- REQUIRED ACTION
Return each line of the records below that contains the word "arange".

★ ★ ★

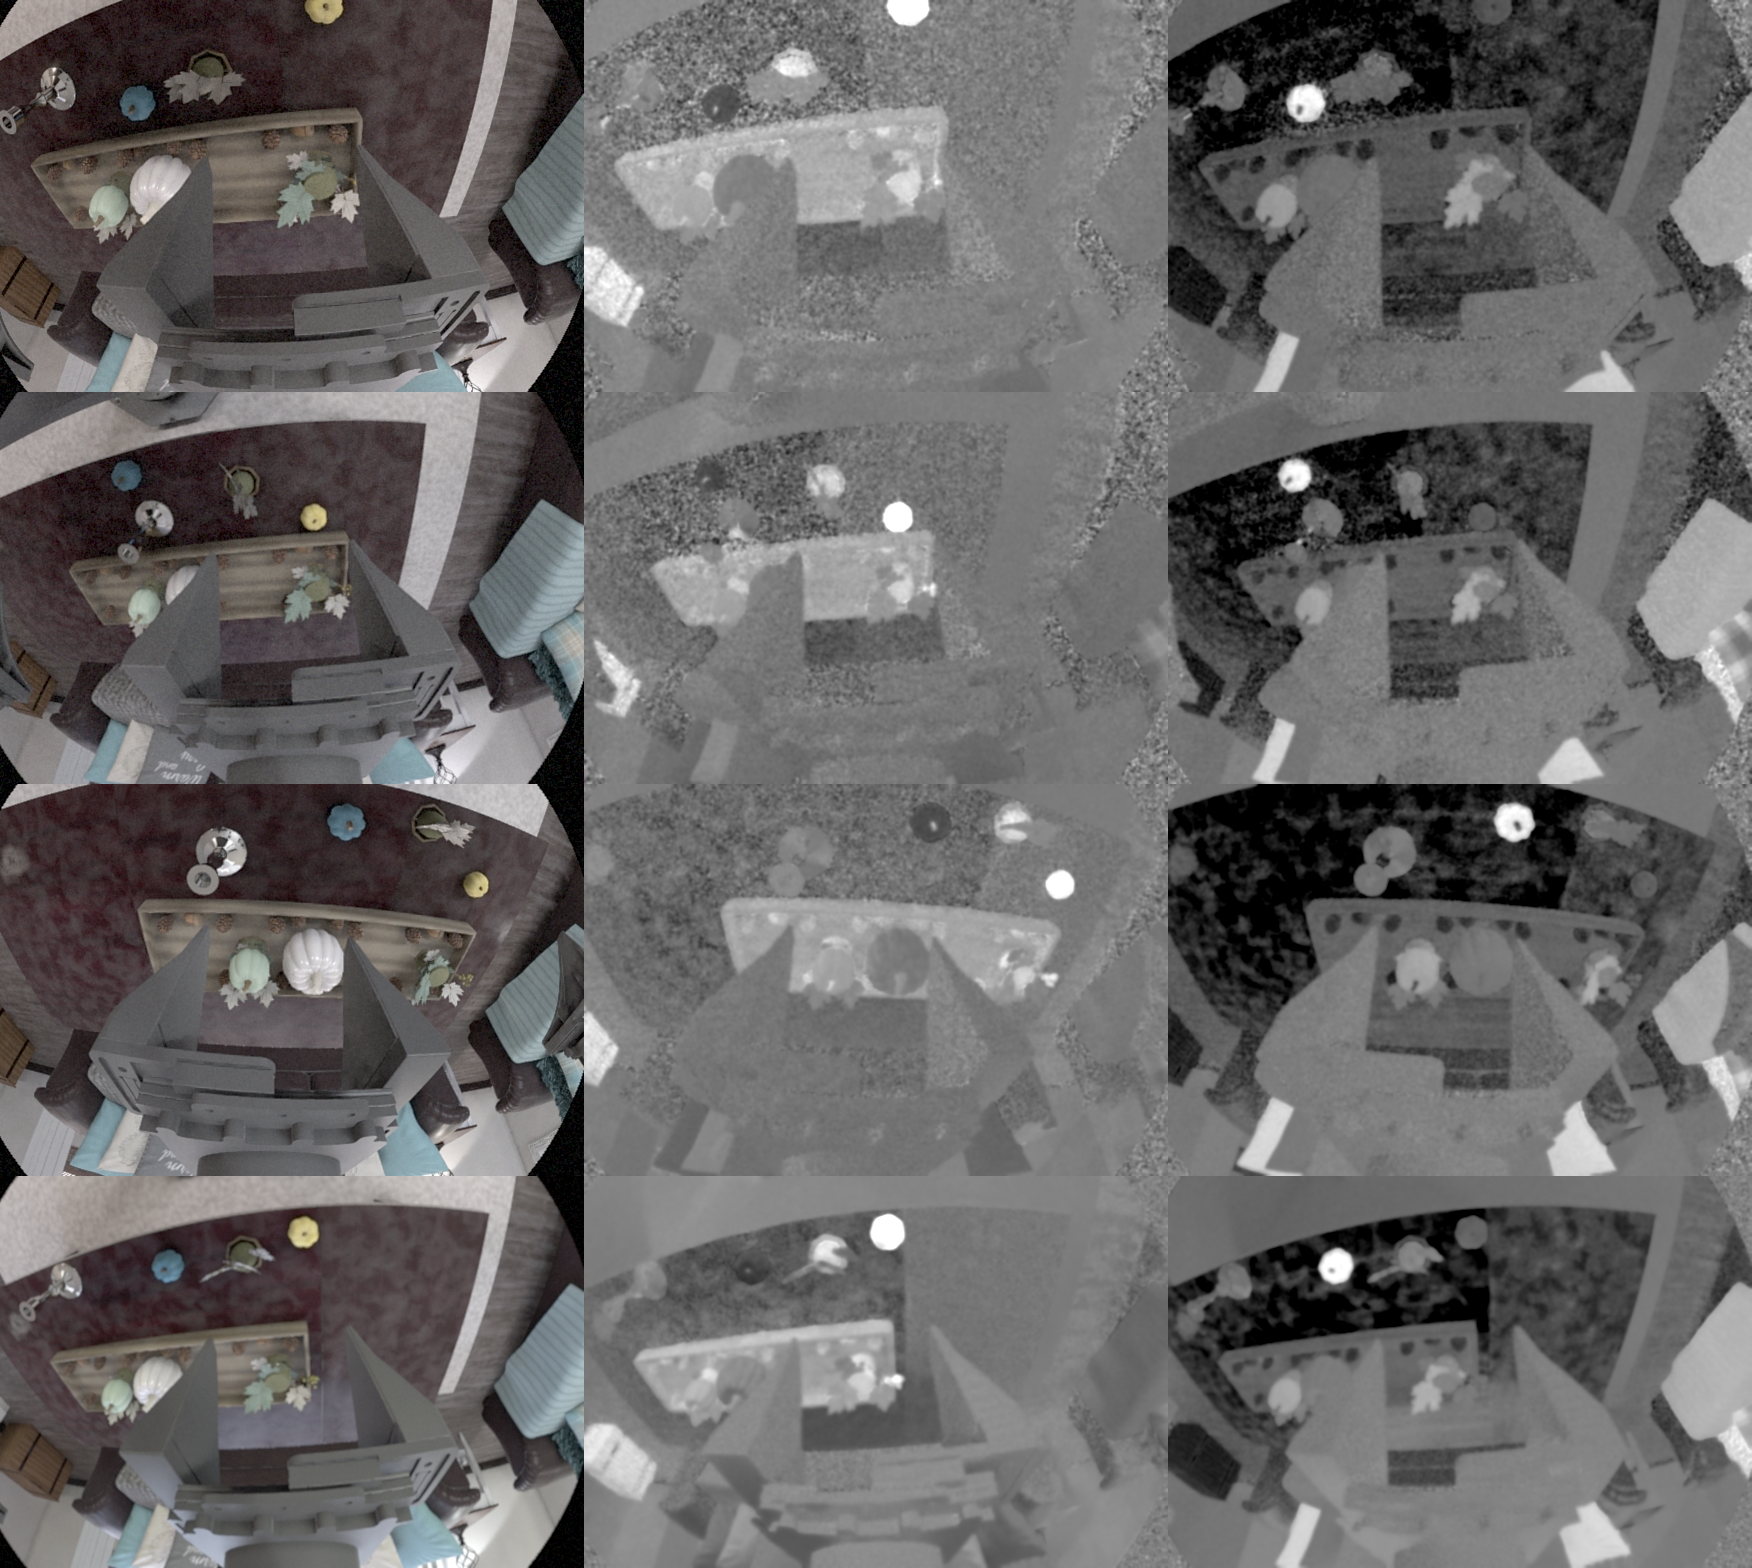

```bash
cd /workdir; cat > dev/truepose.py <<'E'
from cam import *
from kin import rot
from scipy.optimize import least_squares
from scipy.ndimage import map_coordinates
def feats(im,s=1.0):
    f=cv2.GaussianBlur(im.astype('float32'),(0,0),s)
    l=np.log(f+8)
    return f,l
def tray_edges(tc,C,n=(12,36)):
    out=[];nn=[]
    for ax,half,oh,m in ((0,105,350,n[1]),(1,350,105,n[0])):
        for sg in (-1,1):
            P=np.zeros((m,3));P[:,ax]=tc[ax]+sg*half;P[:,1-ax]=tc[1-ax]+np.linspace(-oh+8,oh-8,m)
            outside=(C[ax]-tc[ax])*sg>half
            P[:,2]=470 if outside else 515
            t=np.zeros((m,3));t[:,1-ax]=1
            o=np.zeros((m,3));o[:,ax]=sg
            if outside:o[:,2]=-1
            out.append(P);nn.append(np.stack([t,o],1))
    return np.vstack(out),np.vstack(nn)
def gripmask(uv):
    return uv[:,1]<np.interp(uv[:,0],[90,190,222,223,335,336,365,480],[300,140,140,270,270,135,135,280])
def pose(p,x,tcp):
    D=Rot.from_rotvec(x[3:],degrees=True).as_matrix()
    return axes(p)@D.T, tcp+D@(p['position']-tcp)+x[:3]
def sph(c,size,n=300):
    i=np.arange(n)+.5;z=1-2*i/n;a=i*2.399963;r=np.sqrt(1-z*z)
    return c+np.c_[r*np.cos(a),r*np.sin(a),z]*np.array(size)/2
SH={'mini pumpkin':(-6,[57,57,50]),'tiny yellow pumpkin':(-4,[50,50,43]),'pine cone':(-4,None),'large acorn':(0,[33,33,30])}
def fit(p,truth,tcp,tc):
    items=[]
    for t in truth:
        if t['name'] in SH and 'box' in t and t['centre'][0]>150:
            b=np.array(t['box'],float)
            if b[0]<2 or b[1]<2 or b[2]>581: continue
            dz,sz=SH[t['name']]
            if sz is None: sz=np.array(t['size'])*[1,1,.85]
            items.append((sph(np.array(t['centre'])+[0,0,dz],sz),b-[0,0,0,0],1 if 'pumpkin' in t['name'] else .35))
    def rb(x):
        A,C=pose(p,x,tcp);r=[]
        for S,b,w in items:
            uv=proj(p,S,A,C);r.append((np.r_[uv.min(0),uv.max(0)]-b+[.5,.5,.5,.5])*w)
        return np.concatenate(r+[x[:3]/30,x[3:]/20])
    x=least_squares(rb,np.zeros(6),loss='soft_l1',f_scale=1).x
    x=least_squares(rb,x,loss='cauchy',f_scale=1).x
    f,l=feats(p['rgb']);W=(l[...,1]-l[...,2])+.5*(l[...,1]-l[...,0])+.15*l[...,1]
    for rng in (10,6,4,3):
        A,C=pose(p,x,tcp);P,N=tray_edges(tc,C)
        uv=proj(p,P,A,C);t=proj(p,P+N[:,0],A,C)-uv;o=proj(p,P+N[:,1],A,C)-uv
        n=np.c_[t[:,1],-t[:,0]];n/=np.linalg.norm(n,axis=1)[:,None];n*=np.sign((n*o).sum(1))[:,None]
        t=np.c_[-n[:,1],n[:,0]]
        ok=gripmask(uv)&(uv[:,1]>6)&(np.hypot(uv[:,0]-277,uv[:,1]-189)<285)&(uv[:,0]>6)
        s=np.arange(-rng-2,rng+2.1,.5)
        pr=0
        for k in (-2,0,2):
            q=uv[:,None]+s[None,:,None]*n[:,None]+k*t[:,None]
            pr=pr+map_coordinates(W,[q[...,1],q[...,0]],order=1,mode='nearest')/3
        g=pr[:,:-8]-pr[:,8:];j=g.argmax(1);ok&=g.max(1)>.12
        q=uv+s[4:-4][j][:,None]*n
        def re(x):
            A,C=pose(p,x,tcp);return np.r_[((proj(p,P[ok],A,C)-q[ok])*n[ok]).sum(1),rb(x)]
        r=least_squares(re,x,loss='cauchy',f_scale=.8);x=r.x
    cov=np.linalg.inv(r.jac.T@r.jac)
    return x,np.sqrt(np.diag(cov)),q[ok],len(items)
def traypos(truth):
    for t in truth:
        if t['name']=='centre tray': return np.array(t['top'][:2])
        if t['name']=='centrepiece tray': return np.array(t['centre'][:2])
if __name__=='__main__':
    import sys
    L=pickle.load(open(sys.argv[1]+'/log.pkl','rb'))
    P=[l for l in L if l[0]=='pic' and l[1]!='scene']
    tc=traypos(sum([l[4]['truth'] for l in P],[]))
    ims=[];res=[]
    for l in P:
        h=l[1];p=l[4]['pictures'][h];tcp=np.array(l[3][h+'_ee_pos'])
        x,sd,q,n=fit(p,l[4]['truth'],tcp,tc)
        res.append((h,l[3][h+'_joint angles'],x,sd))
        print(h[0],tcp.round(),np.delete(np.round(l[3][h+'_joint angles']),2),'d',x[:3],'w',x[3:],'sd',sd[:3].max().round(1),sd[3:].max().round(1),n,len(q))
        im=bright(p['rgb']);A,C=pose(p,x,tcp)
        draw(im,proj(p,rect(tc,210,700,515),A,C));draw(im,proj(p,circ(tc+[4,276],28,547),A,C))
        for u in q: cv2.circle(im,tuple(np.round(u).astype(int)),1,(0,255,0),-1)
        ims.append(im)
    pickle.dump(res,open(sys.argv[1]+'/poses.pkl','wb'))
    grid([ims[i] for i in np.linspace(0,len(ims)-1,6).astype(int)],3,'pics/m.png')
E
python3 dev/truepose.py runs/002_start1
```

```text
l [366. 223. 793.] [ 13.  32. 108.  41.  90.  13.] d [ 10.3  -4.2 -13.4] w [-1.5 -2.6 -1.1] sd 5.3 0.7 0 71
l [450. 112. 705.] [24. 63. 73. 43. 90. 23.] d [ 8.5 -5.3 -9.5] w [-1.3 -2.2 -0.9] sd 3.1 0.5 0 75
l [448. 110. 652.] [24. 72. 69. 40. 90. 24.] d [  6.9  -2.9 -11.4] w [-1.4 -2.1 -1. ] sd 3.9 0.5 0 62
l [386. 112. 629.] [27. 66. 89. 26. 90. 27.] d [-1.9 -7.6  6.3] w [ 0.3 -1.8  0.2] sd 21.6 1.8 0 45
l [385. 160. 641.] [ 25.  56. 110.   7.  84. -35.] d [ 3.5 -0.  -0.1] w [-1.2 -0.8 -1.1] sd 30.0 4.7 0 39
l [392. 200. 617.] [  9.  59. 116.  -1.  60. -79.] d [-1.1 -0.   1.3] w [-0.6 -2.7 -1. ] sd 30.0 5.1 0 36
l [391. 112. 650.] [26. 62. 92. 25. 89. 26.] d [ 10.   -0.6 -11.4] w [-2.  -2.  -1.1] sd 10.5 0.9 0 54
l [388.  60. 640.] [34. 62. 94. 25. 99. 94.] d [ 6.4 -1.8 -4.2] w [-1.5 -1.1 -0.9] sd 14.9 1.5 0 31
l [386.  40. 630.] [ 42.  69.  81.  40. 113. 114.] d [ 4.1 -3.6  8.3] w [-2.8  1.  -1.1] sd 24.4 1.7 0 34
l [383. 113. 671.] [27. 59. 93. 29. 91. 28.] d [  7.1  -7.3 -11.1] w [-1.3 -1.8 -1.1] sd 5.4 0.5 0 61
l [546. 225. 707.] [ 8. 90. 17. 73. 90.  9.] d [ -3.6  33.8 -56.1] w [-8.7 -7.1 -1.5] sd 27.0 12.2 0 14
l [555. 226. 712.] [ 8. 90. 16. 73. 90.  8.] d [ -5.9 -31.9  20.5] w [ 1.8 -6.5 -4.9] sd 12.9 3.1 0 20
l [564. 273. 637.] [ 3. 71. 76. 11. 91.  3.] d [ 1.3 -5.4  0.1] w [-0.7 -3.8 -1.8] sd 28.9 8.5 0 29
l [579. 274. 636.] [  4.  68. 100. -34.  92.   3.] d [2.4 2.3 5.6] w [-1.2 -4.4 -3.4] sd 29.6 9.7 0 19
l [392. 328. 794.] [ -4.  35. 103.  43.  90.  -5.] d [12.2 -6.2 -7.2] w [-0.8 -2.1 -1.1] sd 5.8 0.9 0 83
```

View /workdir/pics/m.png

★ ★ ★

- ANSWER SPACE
    i=np.arange(n)+.5;z=1-2*i/n;a=i*2.399963;r=np.sqrt(1-z*z)
        s=np.arange(-rng-2,rng+2.1,.5)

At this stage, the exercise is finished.